Endurance art is a kind of performance art involving some form of hardship, such as pain, solitude or exhaustion. Performances that focus on the passage of long periods of time are also known as durational art or durational performances.

Human endurance contests were a fad of Depression-era United States from the 1920s–1930s. Writer Michael Fallon traces the genre of endurance art to the work of Chris Burden in California in the 1970s. Burden spent five days in a locker in Five Day Locker Piece (1971), had himself shot in Shoot (1971), and lived for 22 days in a bed in an art gallery in Bed Piece (1972).
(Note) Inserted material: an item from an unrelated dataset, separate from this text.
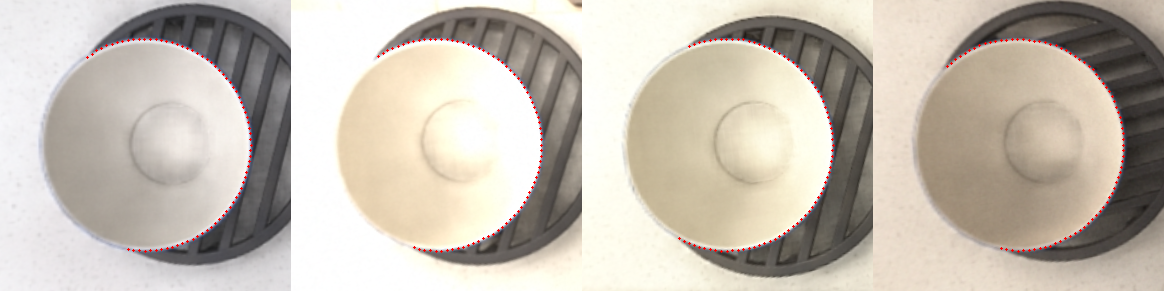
Other examples of endurance art include Tehching Hsieh's One Year Performance 1980–1981 (Time Clock Piece), in which for 12 months he punched a time clock every hour, and Art/Life One Year Performance 1983–1984 (Rope Piece), in which Hsieh and Linda Montano spent a year tied to each other by an eight-foot (2.4 m) rope.

In The House with the Ocean View (2003), Marina Abramović lived silently for 12 days without food or entertainment on a stage entirely open to the audience. Such is the physical stamina required for some of her work that in 2012 she set up what she called a "boot camp" in Hudson, New York, for participants in her multiple-person performances.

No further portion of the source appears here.